In my experience, Geofoam is an extremely expensive (>$125 per cubic yard) option which could be eliminated by use of ground improvment methods.

Some questions to ask your geotechnical engineer -
1. What is their allowable design based on? Settlement or ultimate capacity/SF?

2. If settlement, what type and magnitude of the settlement? Elastic or consolidation? 1-inch? 2-inches? More?

3. Is the settlement tolerance realistic? Is settlement being limited to 1-inch total beneath an MSE wall that is supporting a roadway or other forgiving structure? If so, that is overly conservative for a flexible wall.

4. Can a surcharge program be used to preinduce settlement and/or strength the bearing soil?
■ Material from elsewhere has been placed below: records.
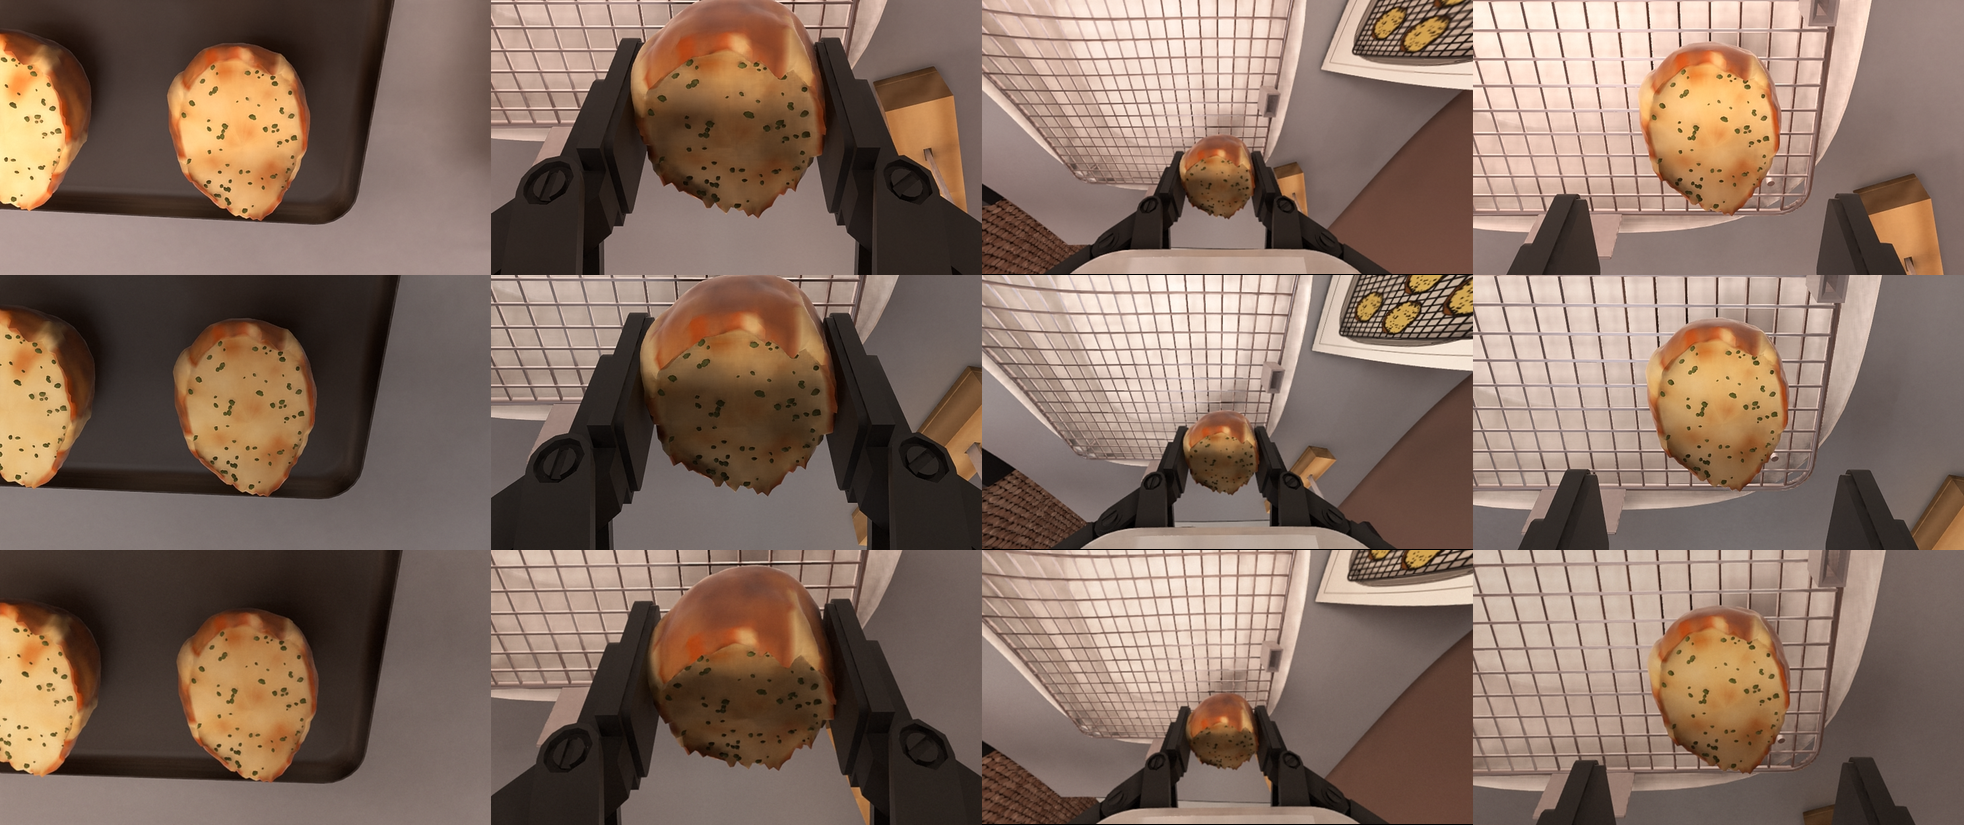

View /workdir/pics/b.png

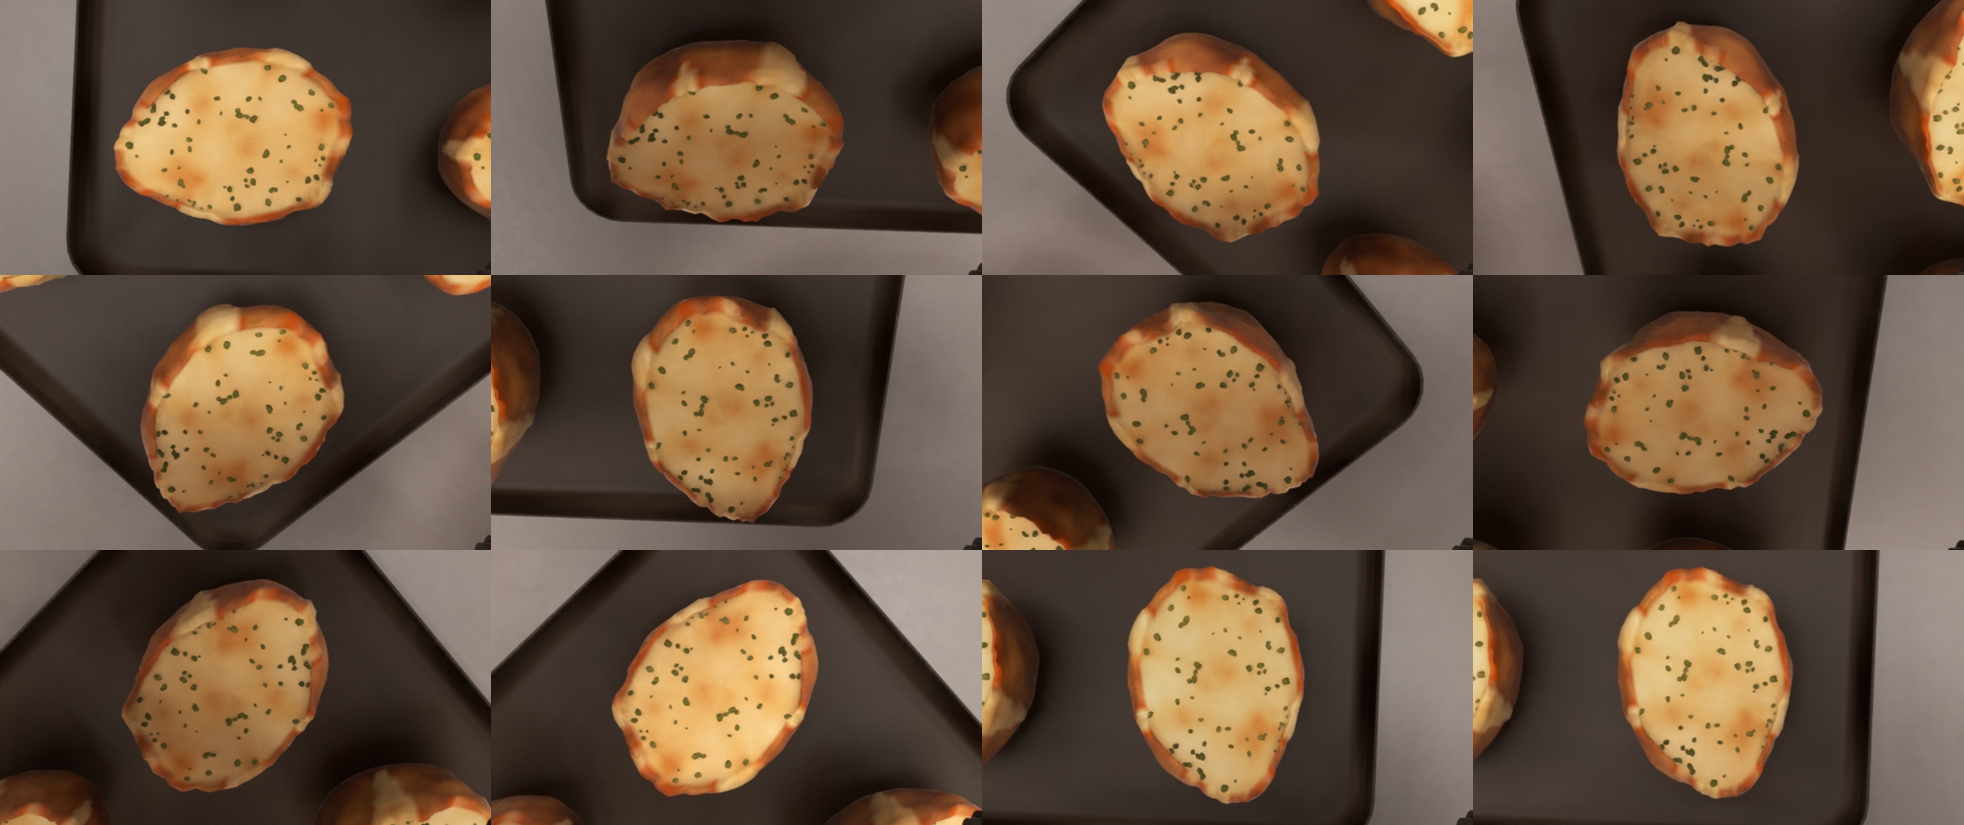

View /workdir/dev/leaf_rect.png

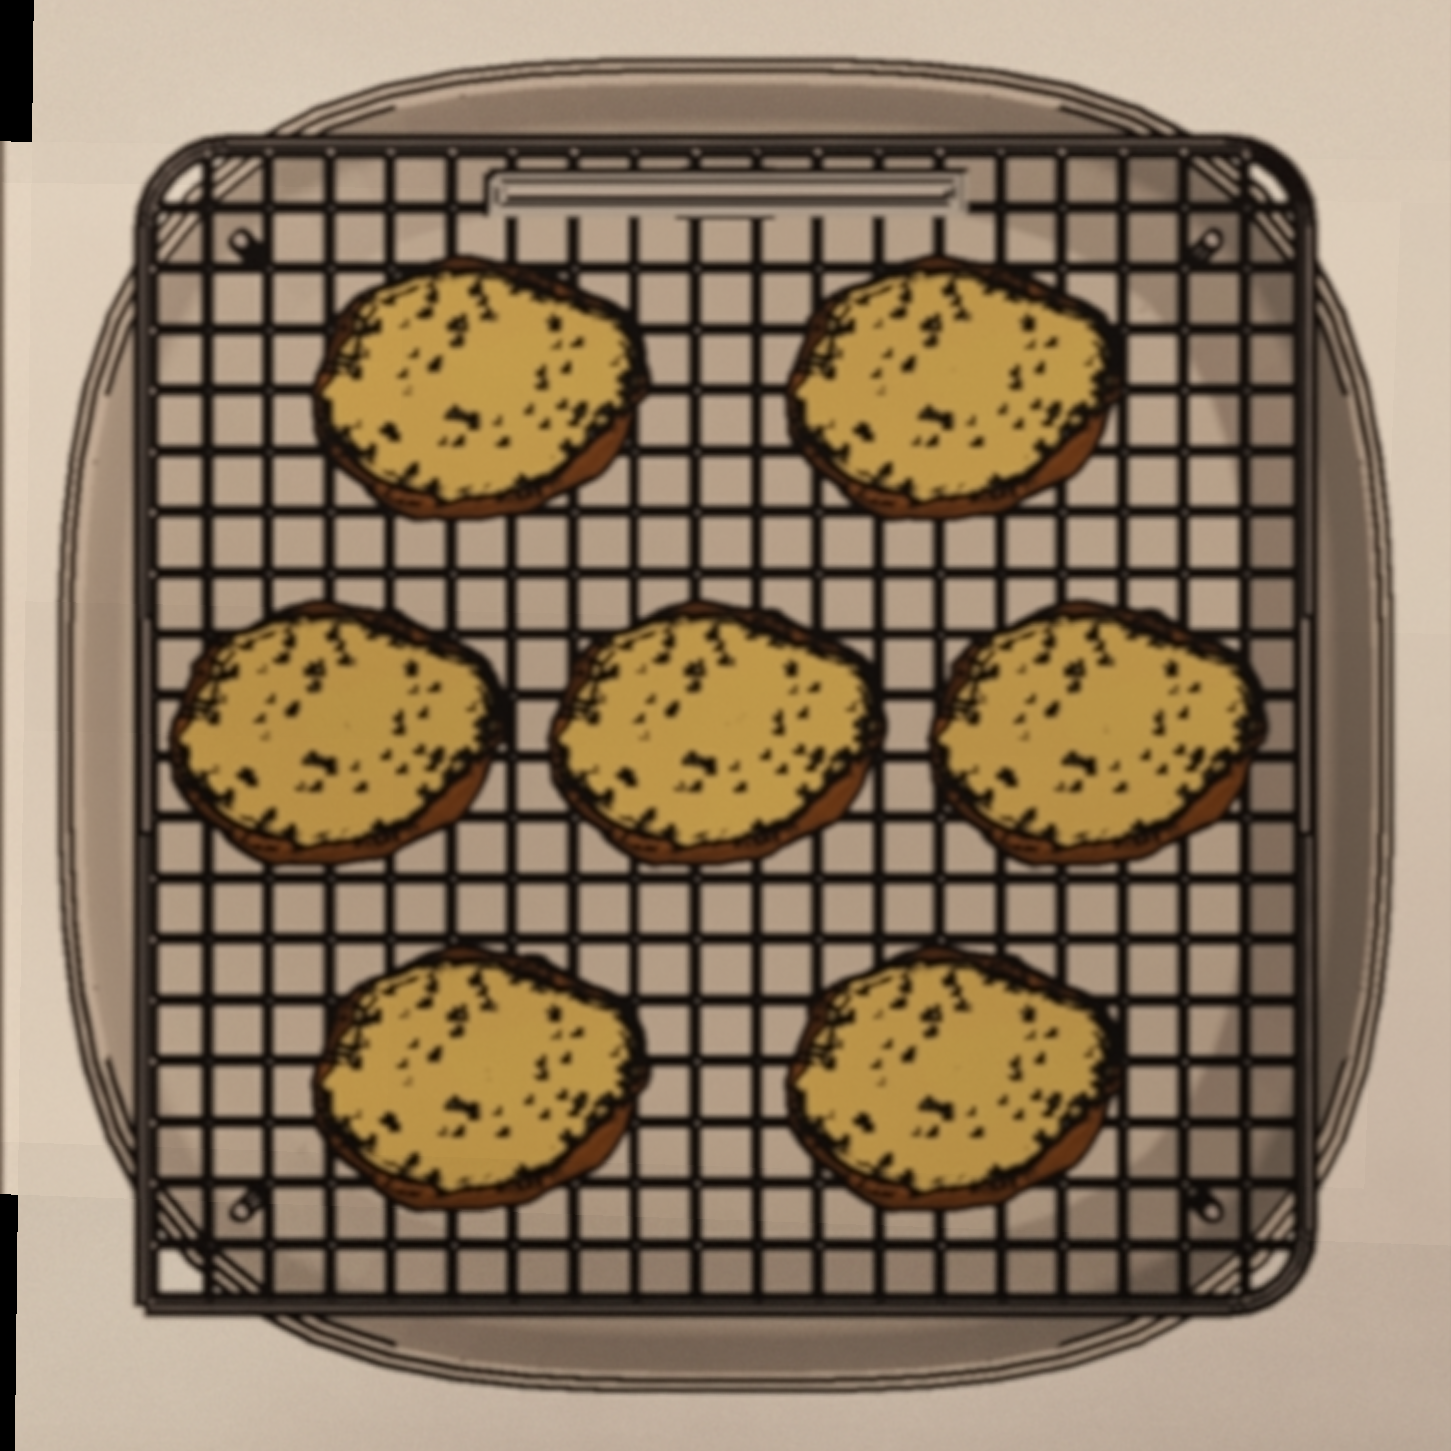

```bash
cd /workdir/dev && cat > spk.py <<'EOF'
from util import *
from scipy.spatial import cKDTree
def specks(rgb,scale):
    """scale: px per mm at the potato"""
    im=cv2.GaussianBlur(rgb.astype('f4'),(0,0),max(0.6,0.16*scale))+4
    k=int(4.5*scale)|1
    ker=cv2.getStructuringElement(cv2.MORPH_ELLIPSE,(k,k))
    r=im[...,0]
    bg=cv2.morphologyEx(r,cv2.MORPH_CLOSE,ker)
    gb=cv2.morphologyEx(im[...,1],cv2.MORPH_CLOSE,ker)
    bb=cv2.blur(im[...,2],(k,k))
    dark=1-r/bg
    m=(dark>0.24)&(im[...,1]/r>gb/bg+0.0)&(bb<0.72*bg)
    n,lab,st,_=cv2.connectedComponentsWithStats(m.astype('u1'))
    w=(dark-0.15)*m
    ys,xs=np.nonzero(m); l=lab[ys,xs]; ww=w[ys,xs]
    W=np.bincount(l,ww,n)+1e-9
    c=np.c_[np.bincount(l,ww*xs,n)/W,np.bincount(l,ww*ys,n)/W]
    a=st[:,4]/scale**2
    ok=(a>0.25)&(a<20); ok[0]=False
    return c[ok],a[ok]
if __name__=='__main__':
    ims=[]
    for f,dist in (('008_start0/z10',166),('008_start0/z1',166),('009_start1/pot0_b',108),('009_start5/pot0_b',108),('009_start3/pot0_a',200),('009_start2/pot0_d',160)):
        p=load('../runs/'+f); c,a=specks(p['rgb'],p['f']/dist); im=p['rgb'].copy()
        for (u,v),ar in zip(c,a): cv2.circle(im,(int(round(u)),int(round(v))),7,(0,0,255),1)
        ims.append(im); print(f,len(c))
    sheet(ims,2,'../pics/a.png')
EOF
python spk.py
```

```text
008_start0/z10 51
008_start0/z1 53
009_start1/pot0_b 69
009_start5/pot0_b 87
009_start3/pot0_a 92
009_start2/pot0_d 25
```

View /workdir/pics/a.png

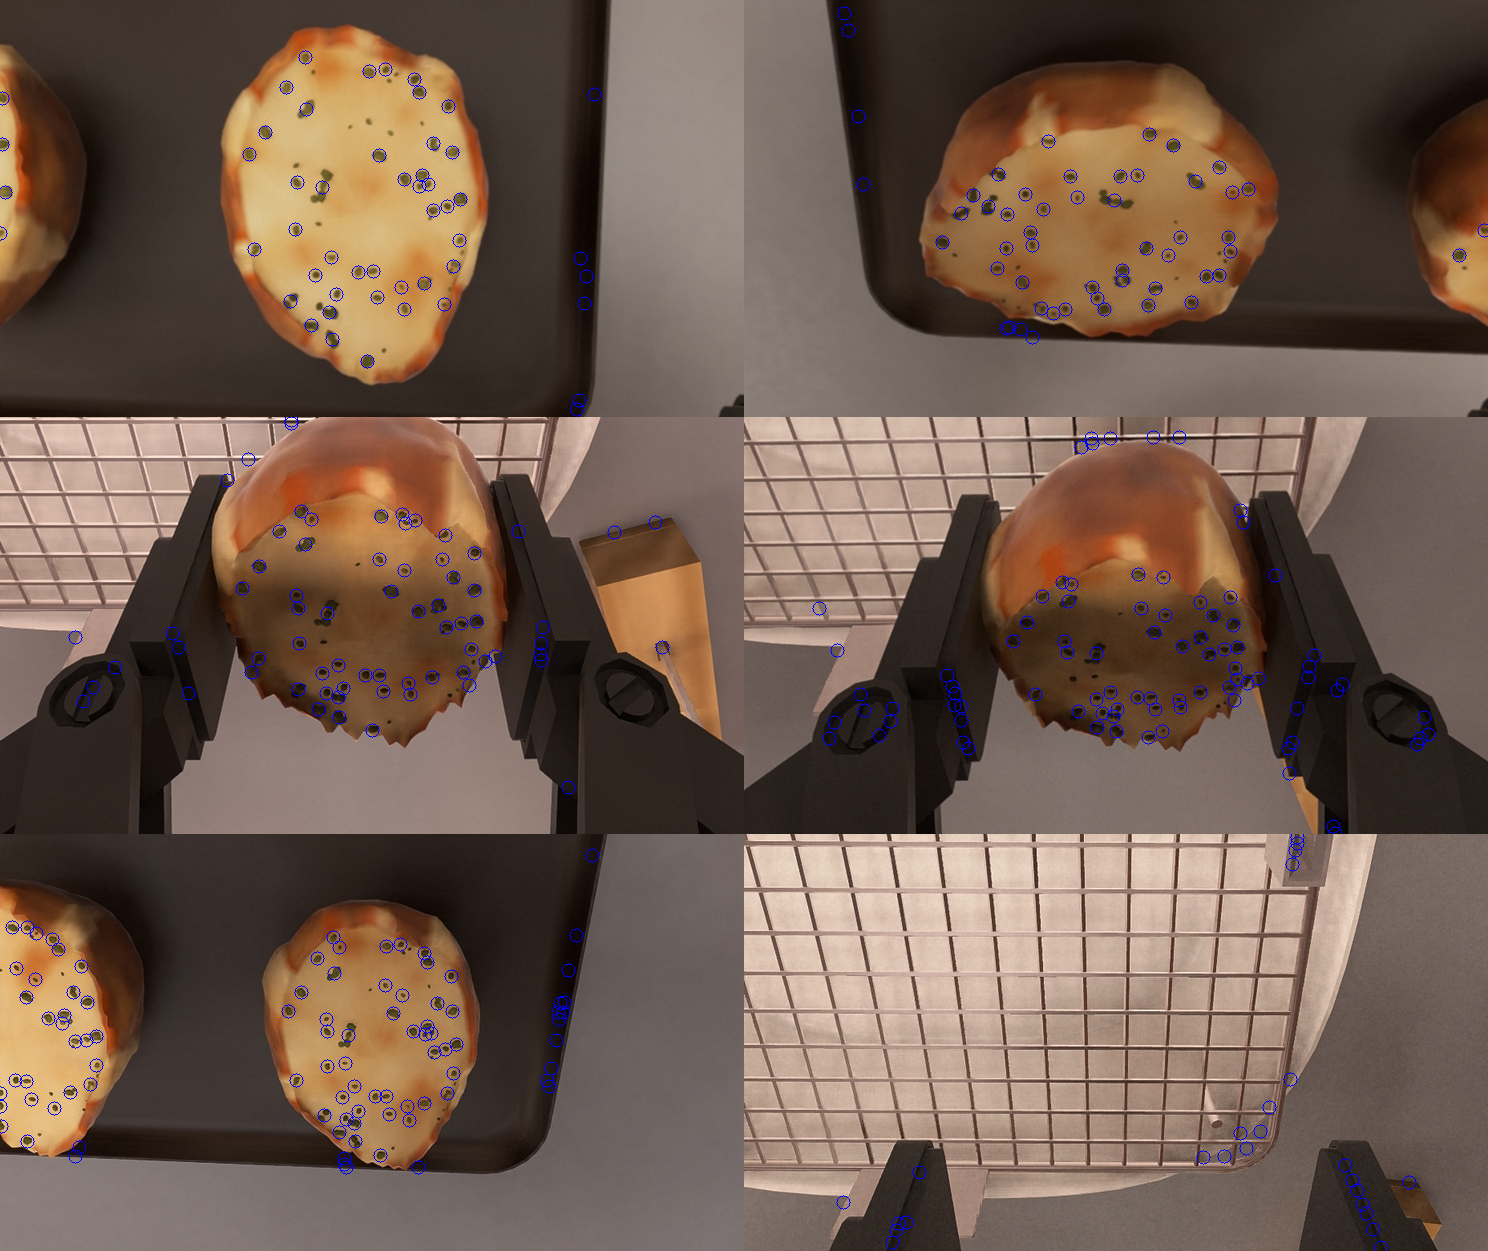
5. Can subgrade reinforcement be used to increase your bearing resistance? You are already looking to use geogrid in the retained soil.

6. Ground improvement could also be considered as bushel3 suggests. Geopiers, stone columns, CDF shafts, etc. could be used. These may give you a better "bang for your buck" than Geofoam.

Out of curiousity, what is the foundation subgrade like? Is the site level or on a slope?

As a re-read your post, it seems like there ought to be less expensive options that a 30+ foot geofoam wall.

 

[rochplayer]

It looks like our posts crossed - what is the driving force in the seismic case? There will be virtually no intertial force in the geofoam mass. The 2:1 backfill is like a 2:1 batter so Ka will be very low and delta Kae non-existant. It sounds to me like by going with geofoam the seismic analysis of the entire system needs to be redone.

 

[MSEdesigns]

Well rochplayer, the geotechnical guy will be asked some of those questions, rest assured on that. About the geometry, the wall will go over approximately 20 ft of select fill (A-2-4)and a 2h:1v slope in front of the wall. Wall embedment is kept to 5 ft and a 4.5 ft wide concrete leveling pad was proposed to spread the block facing weight and keep the pressure under 2500 psf. The slope is already built (on the first phase of the project) so no chances to reinforce the slope now.
Seismic acceleration coefficient is required to be 0.3 by the local building code.
About the geofoam cost, it is less expensive here. Actual cost is around $65 per cy for type I geofoam (about 1.1 pcf). We have a local producer here at the island (Puerto Rico).